Uniaxial hysteretic spring models for static and dynamic analyses of self-centering rocking shallow foundations

Abstract

Self-centering rocking shallow foundations have been proved to be a potential alternative to conventional foundations that provide superstructures with “fixed-base” constraints. Through appropriate design of foundations to undergo controlled rocking motions, they serve as “seismic fuses” (associated with a rocking isolation mechanism) which enable their supporting structures to remain even undamaged during intense shaking events without compromising the overall resilience of the soil–structure interaction (SSI) system. Recent progress in rocking shallow foundations has heightened the need for simple and efficient models in seismic design and evaluation of structures with rocking isolation.
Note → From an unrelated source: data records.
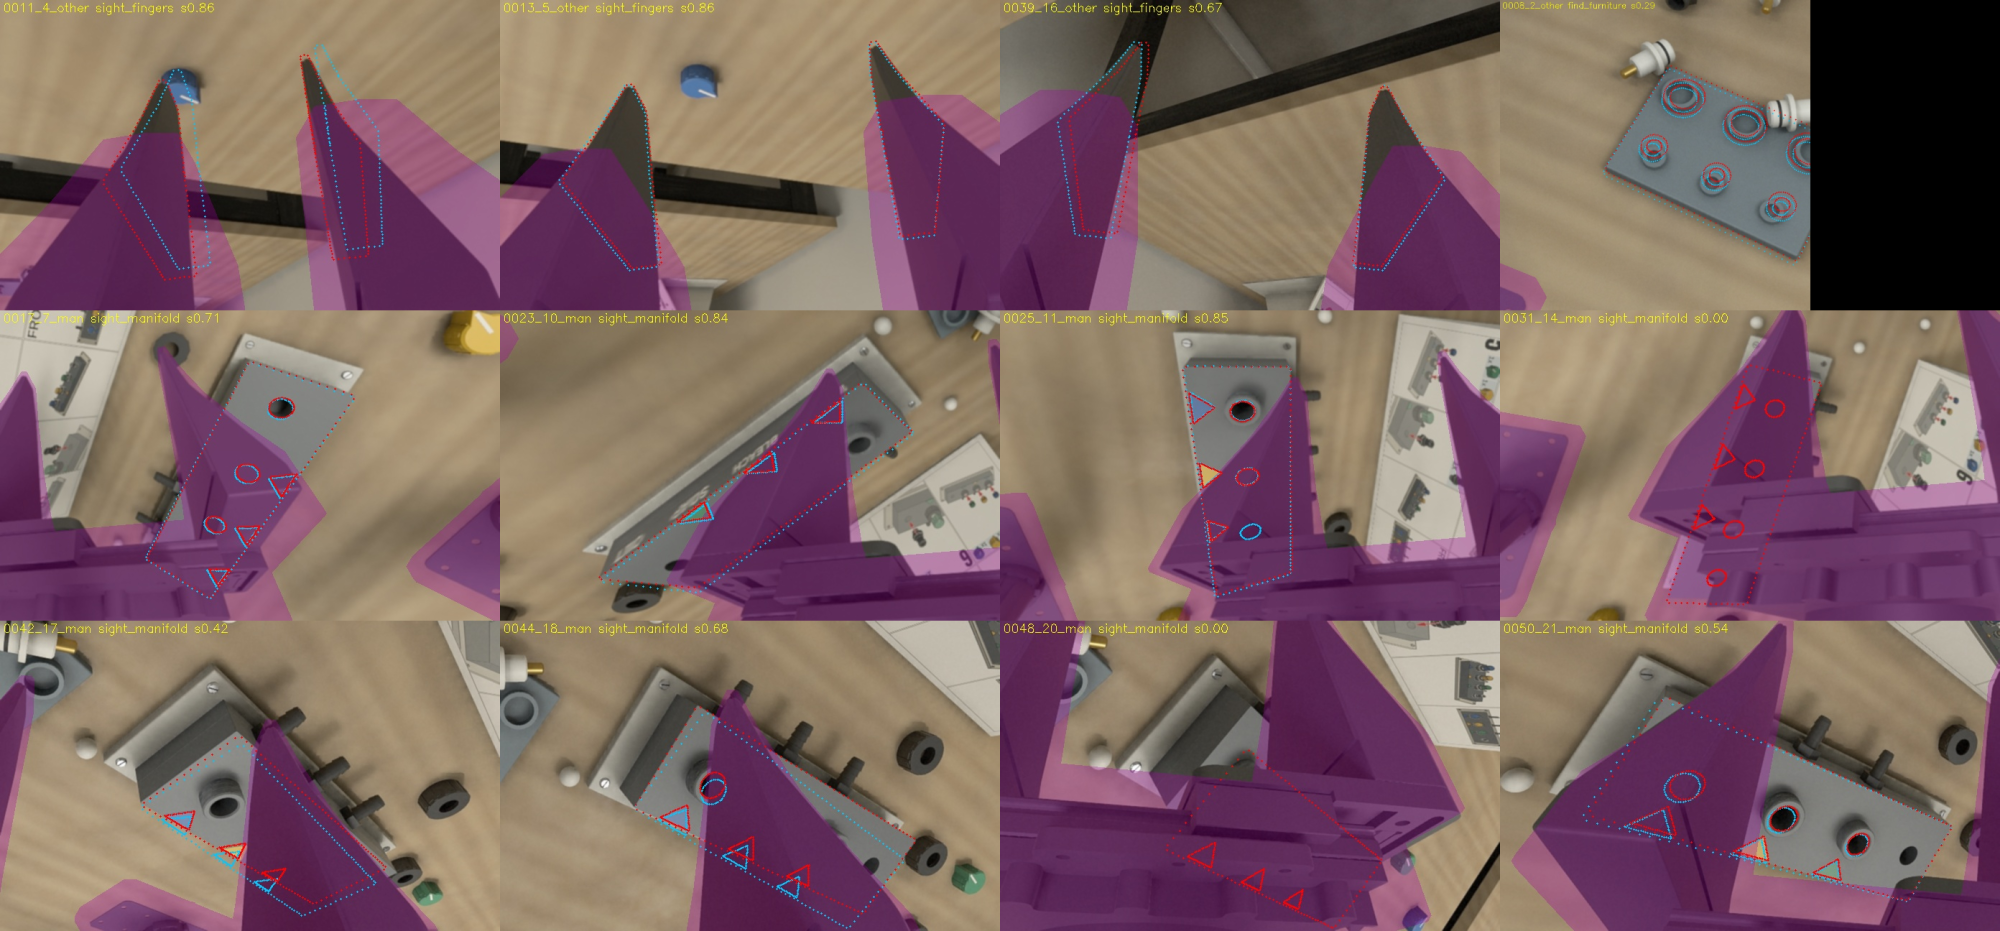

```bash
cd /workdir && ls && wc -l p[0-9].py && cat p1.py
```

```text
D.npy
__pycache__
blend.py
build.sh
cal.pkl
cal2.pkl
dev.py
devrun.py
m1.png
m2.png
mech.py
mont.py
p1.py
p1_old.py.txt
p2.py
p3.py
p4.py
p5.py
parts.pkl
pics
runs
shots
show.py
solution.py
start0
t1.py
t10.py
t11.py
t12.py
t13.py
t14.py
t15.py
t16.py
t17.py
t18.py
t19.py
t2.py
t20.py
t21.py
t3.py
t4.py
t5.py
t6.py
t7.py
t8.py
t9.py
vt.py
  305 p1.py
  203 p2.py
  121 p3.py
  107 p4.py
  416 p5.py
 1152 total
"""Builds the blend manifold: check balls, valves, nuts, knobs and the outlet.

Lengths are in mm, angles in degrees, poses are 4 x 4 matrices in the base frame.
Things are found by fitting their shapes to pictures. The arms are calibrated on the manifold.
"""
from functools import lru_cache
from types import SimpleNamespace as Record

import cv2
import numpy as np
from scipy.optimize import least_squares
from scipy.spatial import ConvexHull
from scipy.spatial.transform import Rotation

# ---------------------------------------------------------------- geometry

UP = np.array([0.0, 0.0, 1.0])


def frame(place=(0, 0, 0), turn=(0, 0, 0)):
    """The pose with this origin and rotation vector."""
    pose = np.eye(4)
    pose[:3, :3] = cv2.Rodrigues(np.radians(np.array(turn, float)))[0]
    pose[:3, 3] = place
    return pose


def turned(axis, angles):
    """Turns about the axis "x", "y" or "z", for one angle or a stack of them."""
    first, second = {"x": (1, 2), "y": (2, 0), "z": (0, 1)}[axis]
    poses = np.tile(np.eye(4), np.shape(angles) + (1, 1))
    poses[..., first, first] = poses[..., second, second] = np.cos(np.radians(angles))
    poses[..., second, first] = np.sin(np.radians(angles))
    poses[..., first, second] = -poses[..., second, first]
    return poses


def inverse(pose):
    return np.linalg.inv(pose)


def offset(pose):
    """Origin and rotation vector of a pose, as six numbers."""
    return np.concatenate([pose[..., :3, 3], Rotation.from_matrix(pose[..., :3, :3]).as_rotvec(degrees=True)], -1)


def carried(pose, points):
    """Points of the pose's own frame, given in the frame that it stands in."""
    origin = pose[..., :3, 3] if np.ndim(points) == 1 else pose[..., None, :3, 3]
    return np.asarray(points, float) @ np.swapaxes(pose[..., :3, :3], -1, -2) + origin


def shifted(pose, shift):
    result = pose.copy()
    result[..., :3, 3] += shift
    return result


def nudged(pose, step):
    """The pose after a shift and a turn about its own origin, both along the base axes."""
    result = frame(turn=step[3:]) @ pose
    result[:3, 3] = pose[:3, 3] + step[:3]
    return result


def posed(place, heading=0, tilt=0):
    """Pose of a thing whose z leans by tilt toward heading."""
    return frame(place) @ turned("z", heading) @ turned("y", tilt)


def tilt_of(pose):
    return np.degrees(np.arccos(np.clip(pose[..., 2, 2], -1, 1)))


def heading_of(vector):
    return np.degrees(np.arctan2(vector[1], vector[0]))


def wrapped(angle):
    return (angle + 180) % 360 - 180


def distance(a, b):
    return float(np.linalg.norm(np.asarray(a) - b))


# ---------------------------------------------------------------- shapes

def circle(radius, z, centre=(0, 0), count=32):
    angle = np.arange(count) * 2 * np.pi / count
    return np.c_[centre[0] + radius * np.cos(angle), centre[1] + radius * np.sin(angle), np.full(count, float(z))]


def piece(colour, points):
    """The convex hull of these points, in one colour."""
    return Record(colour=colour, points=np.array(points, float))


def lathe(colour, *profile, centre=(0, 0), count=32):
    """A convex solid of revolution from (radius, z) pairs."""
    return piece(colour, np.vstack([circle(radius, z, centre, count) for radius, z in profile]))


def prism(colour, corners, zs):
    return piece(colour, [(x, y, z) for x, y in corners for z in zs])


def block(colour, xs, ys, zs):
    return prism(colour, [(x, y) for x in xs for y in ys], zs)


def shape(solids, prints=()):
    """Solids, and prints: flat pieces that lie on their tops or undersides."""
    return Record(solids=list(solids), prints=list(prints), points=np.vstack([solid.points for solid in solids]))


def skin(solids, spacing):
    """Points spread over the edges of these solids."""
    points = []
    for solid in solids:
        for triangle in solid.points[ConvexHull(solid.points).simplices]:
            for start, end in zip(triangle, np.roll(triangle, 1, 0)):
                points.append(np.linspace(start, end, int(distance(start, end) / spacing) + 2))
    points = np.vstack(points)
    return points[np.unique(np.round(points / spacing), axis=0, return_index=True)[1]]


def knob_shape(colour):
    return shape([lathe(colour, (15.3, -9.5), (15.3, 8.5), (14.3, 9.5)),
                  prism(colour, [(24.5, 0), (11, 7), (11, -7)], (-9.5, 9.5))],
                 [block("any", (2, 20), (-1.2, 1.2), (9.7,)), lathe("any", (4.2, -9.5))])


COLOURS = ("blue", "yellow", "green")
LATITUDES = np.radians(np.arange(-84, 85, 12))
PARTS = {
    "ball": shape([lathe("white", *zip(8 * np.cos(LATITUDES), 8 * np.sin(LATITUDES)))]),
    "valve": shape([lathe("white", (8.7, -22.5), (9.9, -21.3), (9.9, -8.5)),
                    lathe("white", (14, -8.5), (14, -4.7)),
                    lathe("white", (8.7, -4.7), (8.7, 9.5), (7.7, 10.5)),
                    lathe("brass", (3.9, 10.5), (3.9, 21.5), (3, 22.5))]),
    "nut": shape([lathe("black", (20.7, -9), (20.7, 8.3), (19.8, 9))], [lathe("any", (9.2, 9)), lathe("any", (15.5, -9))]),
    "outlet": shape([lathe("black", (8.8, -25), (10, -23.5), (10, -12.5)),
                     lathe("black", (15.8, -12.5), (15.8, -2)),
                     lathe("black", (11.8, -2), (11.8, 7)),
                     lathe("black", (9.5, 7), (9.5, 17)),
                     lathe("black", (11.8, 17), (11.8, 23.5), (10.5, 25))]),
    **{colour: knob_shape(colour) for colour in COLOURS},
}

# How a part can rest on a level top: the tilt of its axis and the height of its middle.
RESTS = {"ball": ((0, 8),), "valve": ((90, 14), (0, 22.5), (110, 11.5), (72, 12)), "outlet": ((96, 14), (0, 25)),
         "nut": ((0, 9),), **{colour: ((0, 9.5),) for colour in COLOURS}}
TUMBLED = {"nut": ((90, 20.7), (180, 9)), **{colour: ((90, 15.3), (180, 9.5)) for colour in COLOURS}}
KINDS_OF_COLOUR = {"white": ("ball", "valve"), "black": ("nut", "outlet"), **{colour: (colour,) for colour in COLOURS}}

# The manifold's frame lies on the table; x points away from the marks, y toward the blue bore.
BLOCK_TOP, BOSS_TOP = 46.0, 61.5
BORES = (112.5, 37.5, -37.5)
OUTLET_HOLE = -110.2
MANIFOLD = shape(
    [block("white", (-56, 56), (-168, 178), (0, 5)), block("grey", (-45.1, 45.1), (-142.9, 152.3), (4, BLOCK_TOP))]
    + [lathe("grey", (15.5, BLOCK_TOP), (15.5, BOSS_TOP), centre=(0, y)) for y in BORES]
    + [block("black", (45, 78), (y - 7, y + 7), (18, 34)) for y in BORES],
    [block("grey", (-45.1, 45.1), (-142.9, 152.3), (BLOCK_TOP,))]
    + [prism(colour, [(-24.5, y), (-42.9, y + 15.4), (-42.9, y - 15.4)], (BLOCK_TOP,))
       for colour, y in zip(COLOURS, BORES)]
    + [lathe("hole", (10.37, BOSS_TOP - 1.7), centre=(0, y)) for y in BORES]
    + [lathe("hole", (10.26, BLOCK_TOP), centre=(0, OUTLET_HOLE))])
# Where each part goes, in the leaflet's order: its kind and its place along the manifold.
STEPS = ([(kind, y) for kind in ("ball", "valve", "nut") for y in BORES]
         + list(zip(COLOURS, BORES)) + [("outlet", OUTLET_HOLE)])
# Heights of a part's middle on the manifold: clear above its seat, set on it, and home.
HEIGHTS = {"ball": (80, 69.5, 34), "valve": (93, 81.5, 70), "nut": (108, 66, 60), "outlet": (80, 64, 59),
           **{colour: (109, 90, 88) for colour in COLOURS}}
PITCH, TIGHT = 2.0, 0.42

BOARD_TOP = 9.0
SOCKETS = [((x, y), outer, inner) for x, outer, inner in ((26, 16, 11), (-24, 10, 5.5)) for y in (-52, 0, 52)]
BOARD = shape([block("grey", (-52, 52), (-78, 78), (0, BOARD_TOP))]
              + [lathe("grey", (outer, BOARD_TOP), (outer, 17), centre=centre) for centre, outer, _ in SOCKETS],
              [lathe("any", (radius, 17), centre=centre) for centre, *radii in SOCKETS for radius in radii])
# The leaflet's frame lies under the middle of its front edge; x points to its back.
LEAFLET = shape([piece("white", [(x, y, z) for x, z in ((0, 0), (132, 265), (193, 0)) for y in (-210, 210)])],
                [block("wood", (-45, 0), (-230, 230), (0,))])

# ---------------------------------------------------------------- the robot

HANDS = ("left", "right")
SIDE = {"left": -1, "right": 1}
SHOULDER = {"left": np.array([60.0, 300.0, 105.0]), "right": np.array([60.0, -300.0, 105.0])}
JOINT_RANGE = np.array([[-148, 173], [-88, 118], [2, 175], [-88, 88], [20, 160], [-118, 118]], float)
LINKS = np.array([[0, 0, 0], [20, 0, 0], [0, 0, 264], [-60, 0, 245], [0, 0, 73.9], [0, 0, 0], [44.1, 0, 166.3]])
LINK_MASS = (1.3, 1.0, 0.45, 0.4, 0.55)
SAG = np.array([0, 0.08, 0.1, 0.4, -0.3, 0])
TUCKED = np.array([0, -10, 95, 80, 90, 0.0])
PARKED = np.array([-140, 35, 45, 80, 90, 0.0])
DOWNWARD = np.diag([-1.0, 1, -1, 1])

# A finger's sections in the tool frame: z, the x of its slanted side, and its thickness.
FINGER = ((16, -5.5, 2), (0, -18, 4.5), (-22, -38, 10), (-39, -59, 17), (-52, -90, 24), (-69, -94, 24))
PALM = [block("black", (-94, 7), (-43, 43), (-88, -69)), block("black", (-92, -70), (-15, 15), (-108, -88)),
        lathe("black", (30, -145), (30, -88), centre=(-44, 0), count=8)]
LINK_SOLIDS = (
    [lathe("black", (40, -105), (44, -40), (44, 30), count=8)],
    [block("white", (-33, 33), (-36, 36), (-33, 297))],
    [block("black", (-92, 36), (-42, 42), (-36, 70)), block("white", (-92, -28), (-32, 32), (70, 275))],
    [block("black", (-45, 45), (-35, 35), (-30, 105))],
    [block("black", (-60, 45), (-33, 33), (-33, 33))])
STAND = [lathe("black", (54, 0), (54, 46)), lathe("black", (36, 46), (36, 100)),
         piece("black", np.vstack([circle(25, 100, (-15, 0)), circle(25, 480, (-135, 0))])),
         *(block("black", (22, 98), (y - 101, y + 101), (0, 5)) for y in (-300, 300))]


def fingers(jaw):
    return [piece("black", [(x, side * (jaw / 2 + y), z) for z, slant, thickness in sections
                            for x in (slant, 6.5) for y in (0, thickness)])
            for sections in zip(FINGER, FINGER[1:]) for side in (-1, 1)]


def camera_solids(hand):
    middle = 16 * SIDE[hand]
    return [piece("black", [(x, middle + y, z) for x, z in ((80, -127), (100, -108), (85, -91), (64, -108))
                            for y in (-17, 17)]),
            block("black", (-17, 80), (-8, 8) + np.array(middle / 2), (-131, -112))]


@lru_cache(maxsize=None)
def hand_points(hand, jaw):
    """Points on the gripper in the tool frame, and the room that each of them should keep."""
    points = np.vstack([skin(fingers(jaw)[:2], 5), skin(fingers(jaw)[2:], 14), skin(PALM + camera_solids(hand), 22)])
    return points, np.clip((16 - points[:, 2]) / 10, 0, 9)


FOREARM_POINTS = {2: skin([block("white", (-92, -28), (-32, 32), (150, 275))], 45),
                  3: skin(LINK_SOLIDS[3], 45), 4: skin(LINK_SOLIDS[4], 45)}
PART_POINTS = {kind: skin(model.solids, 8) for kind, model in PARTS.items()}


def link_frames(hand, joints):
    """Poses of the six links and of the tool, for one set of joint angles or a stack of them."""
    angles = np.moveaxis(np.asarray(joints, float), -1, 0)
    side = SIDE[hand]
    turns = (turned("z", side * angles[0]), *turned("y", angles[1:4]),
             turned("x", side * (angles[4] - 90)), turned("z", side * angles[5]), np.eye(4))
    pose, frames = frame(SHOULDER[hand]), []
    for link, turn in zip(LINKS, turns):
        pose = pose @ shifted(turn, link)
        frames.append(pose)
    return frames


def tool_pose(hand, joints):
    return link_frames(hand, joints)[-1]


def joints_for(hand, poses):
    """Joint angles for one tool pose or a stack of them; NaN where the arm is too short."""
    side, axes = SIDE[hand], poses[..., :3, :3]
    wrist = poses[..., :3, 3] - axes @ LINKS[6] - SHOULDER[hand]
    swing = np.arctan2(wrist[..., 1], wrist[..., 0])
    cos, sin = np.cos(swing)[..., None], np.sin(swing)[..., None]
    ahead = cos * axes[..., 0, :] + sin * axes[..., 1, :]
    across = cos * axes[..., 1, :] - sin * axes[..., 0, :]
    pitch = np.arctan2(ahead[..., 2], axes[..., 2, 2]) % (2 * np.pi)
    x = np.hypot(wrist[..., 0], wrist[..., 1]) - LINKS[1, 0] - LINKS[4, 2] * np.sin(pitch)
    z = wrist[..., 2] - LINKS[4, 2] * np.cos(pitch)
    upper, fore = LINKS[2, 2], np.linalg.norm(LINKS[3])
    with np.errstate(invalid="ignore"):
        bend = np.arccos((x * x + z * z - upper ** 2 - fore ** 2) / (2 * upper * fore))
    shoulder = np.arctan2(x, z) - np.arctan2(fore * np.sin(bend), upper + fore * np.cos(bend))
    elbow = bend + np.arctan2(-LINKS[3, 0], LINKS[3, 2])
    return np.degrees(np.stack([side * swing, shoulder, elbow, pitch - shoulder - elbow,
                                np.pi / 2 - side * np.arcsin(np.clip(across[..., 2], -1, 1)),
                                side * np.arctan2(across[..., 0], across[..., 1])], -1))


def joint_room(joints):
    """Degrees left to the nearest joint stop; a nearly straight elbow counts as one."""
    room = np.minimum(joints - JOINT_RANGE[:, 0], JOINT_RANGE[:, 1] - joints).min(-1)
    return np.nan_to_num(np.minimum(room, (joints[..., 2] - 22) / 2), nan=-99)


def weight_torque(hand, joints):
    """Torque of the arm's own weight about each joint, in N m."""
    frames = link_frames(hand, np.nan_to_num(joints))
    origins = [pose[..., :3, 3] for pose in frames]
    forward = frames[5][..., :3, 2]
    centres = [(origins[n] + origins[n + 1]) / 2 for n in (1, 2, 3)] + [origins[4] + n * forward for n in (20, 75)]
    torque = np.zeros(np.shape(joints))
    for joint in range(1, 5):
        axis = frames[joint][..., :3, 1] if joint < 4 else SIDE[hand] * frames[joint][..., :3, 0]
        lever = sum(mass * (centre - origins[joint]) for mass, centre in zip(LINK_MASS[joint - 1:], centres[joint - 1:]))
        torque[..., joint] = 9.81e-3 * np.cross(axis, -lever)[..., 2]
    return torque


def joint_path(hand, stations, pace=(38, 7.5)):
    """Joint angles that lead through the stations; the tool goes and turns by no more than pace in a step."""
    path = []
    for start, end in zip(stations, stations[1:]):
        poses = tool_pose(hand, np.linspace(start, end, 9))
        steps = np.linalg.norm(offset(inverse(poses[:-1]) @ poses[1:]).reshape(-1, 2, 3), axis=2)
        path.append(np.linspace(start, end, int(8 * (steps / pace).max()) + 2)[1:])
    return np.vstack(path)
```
To this end, the paper proposes uniaxial hysteretic rocking spring models to enrich modeling of rocking-dominated foundation response in engineering practice. Two types of models are developed, including a bilinear hysteretic model (BHM) and a smooth hysteretic model (SHM). These models are defined by dimensionless backbone curves and recentering ratio based hysteretic rules obtained by performing monotonic and cyclic push-over analyses using a nonlinear hysteretic Winkler foundation (NHWF). The current implementation is based on square or strip footings on saturated clay foundations. Using the developed models, seismic performance of practical SSI systems consisting of rigid shear walls or deformable bridge piers on rocking shallow foundations are examined.